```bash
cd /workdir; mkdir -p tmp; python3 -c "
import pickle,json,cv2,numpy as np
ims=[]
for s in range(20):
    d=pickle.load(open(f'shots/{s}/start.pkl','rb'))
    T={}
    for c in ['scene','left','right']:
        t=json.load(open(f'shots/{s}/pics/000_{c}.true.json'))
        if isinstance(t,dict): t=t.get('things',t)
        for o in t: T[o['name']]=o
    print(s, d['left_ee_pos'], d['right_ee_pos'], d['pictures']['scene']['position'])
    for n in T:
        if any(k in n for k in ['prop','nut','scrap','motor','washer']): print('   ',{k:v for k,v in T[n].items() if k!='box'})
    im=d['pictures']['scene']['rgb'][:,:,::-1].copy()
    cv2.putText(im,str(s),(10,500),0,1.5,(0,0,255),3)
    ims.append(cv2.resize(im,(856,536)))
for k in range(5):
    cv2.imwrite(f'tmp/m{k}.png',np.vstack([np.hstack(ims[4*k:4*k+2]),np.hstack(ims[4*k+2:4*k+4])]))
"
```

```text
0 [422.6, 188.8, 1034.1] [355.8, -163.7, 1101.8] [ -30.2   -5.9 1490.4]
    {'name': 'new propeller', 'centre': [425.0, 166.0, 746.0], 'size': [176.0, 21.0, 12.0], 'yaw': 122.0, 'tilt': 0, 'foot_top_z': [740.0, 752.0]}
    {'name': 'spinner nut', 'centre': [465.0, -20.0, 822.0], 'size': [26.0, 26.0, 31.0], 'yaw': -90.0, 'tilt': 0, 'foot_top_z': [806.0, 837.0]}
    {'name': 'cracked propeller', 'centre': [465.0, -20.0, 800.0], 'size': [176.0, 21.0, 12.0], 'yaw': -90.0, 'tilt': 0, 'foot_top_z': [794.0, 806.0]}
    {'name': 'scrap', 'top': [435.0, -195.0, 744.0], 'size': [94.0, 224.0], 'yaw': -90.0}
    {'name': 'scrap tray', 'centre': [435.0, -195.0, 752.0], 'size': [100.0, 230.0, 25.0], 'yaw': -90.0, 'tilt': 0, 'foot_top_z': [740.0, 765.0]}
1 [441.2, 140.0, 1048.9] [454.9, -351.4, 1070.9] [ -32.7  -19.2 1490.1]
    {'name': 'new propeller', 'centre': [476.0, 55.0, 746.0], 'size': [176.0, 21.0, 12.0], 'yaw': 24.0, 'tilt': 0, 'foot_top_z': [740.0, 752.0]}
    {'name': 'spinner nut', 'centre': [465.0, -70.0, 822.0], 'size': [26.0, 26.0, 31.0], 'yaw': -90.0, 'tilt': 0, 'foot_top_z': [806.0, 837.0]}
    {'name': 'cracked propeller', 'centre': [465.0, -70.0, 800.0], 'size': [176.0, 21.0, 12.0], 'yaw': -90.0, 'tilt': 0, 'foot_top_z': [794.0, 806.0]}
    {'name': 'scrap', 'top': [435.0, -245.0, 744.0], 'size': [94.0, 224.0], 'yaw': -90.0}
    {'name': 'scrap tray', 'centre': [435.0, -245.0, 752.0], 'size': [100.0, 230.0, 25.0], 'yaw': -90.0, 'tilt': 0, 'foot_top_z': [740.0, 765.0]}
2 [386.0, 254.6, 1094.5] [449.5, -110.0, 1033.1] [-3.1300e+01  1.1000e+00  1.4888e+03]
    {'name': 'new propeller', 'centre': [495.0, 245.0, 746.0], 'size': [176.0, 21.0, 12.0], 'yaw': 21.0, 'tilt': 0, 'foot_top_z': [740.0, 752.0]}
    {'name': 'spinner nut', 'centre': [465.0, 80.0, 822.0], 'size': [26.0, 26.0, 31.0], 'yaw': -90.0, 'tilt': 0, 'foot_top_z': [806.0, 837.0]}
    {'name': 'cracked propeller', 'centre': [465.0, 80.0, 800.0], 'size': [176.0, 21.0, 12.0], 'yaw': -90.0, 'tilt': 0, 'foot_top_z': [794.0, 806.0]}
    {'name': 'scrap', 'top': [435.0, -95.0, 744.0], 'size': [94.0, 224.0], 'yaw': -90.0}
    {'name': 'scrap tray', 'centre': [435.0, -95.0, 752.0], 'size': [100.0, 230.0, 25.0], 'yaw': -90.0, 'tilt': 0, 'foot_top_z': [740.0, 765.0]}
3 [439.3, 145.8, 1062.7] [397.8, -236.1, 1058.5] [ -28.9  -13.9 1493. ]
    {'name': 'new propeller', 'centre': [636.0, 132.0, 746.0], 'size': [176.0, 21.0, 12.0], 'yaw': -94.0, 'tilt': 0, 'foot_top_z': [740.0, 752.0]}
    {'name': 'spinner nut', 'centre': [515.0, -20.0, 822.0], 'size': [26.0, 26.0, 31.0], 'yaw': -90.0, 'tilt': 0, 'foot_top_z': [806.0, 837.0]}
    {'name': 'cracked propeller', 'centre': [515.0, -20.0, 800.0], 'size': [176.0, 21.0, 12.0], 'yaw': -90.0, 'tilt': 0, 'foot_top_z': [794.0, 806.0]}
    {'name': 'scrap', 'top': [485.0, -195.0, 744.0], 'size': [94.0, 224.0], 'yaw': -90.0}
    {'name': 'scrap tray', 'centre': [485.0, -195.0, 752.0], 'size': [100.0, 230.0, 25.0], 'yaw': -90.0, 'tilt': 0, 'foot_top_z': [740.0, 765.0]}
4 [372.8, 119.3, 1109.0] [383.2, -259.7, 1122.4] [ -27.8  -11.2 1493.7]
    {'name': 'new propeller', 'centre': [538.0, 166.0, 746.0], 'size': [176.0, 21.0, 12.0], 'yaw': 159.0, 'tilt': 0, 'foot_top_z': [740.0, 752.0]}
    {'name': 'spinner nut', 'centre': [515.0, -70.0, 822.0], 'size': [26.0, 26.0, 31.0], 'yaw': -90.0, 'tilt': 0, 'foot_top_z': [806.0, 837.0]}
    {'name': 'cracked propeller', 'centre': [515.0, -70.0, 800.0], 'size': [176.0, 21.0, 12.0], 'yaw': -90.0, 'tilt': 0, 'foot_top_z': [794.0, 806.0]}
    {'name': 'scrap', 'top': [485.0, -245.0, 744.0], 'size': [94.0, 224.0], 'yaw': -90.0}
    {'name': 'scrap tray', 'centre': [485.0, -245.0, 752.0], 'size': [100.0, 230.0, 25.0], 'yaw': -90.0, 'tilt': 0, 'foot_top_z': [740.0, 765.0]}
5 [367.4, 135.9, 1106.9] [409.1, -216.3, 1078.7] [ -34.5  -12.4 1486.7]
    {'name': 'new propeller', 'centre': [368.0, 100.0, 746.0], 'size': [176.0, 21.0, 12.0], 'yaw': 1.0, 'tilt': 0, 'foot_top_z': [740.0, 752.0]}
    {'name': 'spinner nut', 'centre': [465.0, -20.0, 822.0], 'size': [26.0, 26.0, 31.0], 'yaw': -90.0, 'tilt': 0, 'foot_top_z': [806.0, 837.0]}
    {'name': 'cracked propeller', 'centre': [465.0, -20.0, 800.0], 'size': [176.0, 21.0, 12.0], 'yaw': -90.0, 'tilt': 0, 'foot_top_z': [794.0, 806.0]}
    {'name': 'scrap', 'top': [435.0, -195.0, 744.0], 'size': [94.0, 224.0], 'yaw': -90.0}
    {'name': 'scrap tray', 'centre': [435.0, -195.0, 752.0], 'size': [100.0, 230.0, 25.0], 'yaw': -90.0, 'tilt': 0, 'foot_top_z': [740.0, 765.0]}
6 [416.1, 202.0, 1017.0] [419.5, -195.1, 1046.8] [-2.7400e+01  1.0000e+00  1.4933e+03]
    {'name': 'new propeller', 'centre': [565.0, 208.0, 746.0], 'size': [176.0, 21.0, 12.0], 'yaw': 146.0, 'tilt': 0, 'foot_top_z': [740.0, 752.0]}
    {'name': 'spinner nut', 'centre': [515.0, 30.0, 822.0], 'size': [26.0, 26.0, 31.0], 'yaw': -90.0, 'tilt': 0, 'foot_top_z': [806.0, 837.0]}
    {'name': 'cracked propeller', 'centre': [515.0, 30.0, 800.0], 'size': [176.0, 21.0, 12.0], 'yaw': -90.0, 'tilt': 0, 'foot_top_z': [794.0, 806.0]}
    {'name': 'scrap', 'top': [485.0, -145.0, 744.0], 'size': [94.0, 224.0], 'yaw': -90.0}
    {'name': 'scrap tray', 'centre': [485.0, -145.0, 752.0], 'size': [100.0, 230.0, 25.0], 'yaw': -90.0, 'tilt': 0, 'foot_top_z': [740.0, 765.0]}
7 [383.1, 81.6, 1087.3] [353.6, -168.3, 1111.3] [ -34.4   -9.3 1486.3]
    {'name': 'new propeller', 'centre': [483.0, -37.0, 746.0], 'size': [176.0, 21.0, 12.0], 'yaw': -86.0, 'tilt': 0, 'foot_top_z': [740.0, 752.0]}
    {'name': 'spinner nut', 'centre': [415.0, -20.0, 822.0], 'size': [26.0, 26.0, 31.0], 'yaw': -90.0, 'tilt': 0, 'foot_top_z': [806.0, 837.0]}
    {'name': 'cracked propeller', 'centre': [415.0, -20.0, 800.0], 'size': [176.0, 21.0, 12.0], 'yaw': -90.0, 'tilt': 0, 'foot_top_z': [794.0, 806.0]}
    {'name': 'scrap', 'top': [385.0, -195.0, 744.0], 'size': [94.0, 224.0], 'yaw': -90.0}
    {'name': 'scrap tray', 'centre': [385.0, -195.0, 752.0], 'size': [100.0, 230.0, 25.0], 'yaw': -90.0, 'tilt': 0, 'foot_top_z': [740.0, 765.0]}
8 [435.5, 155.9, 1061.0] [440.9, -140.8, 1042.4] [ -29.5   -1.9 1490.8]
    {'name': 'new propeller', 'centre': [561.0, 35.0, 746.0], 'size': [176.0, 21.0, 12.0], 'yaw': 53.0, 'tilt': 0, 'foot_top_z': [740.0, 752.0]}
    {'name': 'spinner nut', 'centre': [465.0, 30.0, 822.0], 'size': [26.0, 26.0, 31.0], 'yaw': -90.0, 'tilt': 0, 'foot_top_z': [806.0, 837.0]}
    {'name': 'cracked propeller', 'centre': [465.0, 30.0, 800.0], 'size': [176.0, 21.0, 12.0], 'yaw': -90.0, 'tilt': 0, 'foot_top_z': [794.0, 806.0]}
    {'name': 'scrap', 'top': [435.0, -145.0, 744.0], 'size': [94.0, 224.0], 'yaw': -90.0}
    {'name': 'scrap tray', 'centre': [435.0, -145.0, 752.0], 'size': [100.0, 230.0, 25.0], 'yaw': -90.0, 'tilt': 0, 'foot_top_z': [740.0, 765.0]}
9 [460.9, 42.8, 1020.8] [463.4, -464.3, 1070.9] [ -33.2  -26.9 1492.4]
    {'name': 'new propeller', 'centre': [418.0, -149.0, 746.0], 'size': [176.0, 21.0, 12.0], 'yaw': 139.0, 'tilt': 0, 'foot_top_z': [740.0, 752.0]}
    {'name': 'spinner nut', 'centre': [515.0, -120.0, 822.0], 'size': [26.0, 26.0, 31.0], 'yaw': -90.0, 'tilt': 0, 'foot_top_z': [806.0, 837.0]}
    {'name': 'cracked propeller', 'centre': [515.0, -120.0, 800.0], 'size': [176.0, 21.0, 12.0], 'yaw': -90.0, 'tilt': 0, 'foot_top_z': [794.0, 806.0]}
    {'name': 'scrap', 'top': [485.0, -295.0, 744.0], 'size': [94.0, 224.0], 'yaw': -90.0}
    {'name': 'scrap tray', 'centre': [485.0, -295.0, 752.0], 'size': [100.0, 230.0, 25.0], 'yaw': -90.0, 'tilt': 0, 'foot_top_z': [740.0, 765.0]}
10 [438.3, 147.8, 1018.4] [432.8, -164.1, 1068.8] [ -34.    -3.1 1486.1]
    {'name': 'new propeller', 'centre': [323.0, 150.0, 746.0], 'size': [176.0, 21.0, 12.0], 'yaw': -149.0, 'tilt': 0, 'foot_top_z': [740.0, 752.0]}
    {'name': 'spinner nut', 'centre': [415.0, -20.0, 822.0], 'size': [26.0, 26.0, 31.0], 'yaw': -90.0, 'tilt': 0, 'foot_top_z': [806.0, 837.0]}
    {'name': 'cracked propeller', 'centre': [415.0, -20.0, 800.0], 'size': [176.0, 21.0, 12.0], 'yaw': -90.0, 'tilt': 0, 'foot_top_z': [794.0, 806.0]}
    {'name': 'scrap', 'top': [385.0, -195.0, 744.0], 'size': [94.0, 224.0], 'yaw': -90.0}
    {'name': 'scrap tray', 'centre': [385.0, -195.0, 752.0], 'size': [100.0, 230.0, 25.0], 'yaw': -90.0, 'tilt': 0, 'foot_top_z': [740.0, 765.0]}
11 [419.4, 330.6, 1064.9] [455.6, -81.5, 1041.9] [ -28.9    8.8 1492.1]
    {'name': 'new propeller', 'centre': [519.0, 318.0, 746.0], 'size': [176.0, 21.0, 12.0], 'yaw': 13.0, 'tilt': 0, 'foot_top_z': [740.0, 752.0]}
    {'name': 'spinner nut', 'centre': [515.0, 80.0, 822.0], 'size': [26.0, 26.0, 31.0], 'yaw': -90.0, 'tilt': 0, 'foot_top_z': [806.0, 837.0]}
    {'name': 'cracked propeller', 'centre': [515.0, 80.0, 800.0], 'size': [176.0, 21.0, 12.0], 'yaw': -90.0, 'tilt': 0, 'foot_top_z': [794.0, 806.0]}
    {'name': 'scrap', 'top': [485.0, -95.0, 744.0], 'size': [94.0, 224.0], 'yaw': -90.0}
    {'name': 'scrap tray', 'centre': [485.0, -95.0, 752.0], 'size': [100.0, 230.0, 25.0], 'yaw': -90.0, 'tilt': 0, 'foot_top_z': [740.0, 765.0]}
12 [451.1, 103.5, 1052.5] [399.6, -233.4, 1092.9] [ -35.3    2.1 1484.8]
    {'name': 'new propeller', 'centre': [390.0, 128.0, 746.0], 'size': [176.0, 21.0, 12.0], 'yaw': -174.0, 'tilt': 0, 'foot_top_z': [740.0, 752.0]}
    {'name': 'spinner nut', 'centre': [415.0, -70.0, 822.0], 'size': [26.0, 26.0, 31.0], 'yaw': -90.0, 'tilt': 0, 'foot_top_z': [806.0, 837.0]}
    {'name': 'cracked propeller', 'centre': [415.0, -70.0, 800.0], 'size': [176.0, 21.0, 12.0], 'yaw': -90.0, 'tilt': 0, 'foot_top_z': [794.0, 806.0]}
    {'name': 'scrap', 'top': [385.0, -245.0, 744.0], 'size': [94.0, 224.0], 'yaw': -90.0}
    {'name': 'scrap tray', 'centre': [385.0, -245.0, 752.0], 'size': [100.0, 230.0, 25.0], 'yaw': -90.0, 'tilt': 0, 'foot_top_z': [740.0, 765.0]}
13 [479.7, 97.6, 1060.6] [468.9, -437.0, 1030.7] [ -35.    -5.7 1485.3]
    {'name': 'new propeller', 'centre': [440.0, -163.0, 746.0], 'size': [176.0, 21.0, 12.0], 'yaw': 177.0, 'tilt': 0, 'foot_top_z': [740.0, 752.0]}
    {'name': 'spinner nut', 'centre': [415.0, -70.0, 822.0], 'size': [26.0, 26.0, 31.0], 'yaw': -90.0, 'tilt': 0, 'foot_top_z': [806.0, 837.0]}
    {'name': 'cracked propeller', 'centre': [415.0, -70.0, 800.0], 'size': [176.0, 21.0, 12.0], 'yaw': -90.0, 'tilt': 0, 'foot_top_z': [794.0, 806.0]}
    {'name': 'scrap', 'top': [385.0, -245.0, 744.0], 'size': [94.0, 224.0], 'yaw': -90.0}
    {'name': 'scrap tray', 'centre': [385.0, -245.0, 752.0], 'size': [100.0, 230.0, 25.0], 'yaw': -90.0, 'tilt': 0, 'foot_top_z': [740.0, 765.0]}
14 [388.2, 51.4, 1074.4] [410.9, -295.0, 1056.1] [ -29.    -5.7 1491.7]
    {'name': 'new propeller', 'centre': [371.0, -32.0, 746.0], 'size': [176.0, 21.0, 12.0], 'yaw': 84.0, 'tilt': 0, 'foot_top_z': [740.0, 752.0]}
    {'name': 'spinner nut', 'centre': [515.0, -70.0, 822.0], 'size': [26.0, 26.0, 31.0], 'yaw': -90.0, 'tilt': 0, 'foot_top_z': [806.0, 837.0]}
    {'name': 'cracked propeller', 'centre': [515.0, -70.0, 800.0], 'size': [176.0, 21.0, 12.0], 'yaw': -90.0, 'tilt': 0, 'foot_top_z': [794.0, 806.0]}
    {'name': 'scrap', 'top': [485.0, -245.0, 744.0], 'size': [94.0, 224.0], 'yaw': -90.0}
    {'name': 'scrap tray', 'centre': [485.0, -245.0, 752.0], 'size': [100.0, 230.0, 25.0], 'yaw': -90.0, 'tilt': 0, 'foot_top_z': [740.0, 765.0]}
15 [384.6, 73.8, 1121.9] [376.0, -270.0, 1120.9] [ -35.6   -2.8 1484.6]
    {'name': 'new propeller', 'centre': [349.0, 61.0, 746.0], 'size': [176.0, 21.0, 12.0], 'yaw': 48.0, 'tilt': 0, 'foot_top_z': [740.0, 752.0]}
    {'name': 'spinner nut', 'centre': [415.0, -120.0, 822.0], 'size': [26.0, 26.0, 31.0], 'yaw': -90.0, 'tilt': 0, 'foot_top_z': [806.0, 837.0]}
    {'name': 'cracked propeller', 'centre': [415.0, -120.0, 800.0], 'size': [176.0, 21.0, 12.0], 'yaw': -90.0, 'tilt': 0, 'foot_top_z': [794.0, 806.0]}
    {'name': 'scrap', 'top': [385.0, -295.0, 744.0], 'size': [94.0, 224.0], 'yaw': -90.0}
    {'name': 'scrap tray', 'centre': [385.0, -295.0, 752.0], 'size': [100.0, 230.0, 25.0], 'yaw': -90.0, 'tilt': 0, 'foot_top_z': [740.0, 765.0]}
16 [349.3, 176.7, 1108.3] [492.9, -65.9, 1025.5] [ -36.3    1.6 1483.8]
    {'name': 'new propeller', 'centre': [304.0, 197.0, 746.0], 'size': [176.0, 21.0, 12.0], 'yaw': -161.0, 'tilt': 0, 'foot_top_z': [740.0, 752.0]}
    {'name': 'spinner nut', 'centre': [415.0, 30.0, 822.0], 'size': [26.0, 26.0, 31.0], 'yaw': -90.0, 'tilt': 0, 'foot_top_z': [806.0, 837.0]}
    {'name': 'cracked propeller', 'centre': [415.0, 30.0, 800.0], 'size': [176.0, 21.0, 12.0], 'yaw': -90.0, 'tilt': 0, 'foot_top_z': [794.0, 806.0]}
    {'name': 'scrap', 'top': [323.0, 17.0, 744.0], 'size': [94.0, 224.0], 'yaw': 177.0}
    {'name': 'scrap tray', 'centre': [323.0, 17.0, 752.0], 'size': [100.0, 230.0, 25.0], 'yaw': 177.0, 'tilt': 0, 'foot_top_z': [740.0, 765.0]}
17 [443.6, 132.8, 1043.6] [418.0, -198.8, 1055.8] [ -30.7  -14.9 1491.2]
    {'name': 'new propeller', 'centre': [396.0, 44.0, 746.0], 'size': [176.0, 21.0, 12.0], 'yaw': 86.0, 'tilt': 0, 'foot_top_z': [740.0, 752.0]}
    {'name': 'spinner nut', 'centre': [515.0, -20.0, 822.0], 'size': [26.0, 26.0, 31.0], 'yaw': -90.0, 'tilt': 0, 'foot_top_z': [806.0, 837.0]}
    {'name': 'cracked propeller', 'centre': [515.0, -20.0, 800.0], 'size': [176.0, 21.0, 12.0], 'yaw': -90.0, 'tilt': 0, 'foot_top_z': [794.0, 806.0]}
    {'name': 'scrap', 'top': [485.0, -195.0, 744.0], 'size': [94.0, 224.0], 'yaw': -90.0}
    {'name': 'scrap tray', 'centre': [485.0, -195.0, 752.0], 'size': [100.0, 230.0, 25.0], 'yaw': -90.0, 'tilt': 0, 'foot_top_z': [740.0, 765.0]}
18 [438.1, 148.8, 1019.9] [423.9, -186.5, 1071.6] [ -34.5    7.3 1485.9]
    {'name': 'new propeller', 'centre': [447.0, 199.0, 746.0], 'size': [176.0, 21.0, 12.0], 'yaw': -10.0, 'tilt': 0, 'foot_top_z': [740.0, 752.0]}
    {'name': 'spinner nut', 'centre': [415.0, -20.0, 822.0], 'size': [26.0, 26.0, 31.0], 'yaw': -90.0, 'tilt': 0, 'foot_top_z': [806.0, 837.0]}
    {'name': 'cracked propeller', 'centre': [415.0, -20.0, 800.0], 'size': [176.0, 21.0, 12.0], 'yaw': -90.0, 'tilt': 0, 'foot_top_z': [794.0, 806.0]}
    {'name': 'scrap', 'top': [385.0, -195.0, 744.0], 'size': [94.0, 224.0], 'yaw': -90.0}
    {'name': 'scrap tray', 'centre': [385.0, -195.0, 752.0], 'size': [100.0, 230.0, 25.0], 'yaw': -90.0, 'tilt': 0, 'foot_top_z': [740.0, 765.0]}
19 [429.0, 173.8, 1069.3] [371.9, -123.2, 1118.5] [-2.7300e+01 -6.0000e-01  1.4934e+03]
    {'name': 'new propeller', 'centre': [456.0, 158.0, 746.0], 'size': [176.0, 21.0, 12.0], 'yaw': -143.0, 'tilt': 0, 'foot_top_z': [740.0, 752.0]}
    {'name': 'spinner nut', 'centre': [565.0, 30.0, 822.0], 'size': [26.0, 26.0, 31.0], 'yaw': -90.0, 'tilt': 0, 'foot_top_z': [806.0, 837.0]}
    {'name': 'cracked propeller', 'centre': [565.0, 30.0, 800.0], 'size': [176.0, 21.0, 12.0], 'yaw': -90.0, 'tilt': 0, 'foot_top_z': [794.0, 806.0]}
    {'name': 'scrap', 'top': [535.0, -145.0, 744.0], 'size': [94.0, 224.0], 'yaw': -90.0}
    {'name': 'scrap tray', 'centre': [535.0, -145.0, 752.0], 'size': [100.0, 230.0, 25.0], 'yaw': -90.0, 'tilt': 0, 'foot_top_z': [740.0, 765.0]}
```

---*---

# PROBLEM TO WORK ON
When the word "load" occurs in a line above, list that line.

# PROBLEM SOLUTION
    d=pickle.load(open(f'shots/{s}/start.pkl','rb'))
        t=json.load(open(f'shots/{s}/pics/000_{c}.true.json'))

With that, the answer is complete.